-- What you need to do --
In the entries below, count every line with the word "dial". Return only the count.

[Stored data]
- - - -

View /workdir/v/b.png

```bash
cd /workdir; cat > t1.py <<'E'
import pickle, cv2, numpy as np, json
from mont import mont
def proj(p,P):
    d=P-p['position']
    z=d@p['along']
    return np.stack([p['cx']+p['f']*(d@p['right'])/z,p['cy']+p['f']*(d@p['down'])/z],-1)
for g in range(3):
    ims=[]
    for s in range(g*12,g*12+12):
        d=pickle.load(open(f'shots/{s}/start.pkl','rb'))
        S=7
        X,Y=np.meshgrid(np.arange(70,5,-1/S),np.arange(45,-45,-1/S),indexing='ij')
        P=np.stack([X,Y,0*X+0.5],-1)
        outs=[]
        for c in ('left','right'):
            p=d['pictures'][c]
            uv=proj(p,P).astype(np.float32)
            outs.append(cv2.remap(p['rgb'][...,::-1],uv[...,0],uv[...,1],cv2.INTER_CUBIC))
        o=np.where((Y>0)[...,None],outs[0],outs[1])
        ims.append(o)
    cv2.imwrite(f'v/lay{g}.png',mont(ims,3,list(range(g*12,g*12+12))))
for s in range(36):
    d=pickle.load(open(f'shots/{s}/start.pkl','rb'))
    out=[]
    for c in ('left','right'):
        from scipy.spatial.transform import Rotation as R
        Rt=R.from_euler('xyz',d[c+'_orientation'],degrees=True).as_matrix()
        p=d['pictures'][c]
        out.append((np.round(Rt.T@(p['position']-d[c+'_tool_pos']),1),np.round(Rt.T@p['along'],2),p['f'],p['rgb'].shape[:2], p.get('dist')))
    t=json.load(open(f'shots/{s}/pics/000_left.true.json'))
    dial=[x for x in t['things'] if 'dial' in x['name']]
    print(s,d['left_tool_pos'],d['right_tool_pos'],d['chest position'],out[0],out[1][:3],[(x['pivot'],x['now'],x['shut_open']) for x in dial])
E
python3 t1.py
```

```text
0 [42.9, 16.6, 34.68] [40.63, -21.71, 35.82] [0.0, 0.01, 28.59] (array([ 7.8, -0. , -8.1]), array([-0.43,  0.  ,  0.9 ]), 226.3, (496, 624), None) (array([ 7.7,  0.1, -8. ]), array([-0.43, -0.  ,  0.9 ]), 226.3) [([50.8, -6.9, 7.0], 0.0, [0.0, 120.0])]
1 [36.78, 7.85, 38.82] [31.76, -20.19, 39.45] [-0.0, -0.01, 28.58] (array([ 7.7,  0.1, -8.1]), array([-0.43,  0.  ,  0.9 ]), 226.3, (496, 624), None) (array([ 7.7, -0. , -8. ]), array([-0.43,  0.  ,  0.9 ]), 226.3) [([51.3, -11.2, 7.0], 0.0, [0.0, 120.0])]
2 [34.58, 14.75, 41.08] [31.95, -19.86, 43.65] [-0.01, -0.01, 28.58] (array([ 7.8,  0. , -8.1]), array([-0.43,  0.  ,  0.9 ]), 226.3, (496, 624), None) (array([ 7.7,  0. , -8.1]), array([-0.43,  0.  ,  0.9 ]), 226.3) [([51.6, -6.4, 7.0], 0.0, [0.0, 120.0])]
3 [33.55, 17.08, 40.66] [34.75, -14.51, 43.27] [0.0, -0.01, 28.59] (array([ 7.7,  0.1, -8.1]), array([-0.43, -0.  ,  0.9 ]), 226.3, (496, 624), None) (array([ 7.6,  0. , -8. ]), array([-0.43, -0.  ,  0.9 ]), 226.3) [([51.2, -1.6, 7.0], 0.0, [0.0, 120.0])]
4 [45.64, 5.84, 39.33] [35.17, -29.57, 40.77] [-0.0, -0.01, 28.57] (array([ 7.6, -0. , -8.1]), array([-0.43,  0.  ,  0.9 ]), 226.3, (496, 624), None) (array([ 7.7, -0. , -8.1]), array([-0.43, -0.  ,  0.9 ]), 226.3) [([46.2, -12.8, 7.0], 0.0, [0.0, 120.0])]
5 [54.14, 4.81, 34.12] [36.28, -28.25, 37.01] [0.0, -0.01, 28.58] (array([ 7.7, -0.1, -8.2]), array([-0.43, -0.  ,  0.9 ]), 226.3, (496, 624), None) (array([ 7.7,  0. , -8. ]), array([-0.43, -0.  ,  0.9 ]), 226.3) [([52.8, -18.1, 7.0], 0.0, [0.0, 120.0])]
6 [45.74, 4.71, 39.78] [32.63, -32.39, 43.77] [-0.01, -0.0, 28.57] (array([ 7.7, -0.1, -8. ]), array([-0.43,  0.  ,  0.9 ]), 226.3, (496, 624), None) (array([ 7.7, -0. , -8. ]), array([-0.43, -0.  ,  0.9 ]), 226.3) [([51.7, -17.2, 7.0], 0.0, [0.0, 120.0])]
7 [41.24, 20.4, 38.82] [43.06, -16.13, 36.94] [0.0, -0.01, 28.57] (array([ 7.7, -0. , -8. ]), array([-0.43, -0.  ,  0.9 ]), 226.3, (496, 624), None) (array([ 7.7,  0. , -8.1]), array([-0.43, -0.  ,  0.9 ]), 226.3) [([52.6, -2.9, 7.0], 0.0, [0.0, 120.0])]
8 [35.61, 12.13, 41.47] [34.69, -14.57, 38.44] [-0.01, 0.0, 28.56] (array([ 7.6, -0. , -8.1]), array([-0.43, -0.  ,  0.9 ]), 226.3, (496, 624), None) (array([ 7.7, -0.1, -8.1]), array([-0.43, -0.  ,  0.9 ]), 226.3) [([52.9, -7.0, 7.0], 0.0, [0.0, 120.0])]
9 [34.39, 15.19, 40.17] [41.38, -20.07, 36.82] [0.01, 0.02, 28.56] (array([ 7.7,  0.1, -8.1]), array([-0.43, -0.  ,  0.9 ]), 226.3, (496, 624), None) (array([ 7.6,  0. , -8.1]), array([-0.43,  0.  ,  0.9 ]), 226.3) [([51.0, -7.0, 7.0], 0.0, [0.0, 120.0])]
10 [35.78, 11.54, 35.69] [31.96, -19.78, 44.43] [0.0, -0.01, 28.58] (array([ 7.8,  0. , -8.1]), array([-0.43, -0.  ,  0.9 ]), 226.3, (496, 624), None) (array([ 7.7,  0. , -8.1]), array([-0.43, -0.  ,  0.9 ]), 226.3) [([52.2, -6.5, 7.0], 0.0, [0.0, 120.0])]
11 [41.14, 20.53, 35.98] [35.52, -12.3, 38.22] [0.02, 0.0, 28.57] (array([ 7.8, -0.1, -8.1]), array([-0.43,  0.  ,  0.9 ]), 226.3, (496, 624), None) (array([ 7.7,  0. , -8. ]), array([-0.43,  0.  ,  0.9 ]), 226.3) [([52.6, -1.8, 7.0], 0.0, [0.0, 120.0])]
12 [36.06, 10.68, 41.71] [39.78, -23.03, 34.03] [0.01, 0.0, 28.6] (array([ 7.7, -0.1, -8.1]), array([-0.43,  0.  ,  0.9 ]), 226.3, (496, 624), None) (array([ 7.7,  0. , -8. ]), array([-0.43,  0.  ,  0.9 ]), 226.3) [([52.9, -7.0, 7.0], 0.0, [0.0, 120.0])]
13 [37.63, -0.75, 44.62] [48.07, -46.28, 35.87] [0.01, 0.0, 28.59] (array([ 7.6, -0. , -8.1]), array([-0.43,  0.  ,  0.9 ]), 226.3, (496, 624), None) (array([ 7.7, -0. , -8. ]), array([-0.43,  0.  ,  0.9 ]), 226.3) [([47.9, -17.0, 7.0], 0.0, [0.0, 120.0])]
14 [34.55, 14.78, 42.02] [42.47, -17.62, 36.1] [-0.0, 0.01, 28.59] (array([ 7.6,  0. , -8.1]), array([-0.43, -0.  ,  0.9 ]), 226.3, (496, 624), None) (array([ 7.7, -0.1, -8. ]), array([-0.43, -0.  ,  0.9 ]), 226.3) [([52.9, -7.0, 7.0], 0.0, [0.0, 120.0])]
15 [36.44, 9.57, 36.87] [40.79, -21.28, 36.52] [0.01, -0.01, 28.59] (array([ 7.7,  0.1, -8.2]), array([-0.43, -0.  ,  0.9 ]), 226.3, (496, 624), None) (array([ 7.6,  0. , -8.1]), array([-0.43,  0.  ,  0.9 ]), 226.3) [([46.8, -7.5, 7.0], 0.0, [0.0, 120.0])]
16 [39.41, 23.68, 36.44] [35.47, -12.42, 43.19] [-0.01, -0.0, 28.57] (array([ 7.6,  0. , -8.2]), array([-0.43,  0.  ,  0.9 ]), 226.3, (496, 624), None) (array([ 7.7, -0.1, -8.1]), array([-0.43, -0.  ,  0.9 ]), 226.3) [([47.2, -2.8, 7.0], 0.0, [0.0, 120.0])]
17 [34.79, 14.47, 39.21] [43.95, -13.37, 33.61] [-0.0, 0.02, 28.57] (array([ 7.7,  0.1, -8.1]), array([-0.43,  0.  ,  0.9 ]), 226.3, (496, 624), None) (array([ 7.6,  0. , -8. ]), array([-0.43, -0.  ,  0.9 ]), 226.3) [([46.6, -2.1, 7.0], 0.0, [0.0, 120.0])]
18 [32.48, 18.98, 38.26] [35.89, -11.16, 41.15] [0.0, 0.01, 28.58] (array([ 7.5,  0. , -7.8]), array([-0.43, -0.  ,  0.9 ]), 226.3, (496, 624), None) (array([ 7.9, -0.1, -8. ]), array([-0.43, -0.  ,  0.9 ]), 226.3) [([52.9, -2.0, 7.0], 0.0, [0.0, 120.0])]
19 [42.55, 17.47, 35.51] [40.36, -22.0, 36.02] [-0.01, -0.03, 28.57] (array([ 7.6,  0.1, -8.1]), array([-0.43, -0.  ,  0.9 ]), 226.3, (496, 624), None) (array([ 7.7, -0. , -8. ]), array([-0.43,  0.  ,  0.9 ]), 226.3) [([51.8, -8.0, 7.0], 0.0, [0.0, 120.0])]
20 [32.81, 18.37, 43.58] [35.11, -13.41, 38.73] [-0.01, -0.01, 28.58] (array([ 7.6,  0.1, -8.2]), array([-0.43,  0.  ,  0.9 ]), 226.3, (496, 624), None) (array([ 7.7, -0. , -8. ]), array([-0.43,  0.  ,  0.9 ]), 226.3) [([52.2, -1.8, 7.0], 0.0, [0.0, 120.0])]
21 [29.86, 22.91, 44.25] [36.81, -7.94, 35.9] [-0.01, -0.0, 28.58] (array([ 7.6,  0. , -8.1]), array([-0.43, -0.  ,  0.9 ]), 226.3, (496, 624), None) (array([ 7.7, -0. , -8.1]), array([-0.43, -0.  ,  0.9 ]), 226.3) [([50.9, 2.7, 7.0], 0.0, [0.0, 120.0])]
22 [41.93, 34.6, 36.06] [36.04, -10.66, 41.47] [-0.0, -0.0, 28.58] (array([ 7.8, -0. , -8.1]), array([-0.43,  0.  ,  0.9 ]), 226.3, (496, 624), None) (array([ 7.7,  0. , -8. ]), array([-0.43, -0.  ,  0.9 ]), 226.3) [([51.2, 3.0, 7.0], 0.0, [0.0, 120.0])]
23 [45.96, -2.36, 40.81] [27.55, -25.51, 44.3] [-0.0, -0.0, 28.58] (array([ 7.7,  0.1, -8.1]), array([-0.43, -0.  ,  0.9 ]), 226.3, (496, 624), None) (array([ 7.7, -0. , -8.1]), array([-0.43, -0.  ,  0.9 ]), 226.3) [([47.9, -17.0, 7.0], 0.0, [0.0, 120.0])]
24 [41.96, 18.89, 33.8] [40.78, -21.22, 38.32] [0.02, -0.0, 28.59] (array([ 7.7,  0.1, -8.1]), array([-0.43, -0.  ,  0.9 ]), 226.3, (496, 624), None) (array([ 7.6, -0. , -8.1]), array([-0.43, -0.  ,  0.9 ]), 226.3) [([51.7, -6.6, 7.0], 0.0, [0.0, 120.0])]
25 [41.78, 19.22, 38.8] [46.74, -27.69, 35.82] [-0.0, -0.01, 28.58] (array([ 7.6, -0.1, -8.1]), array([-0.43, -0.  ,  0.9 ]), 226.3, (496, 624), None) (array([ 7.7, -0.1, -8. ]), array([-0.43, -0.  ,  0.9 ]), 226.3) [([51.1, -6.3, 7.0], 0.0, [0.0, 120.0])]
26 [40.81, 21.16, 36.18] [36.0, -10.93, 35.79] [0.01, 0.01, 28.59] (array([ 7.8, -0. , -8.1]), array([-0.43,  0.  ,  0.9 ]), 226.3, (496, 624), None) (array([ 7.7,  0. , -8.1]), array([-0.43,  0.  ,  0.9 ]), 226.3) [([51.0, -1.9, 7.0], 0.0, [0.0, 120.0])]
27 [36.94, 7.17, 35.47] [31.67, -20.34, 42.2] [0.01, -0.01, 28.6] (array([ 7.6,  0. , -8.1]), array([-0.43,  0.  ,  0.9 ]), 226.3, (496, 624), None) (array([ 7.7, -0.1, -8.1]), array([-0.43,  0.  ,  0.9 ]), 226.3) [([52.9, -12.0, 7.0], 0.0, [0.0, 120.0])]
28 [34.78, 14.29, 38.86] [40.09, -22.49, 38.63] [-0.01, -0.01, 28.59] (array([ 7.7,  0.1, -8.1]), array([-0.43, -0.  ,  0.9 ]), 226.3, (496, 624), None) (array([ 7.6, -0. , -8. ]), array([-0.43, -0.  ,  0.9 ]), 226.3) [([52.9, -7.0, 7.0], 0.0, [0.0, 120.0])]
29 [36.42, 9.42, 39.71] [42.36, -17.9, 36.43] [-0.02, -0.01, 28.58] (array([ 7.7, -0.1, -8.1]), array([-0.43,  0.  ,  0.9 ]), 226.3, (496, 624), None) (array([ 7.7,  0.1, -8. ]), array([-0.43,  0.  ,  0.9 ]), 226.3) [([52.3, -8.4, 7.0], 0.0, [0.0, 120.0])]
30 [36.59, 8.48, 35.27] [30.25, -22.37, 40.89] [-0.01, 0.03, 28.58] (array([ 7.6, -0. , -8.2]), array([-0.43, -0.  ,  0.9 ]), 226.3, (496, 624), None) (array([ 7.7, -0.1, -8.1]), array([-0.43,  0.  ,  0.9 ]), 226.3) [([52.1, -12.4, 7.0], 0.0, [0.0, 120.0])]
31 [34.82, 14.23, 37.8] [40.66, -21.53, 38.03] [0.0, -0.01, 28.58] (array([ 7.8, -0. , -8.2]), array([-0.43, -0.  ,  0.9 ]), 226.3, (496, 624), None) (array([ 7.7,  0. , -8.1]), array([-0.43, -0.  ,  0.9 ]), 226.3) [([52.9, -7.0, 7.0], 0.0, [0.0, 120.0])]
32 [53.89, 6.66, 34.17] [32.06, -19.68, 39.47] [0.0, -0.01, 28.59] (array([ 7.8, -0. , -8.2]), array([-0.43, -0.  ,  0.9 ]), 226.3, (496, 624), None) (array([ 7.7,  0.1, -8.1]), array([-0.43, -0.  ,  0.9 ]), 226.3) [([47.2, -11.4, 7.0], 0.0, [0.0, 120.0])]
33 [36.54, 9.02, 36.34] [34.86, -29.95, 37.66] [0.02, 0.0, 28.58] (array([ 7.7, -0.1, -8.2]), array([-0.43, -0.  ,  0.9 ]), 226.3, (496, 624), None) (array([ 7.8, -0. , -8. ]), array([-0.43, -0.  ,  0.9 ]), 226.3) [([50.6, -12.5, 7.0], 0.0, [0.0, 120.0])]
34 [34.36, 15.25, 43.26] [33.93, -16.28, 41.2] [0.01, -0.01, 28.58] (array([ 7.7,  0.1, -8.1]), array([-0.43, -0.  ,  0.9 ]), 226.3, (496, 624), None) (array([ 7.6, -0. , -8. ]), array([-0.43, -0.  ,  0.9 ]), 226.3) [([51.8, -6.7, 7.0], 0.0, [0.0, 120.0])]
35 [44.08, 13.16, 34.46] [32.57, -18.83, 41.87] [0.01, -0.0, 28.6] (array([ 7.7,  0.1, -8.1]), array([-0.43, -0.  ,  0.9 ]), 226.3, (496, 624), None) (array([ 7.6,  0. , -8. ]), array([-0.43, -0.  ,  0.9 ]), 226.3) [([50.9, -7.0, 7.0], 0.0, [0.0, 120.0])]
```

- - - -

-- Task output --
2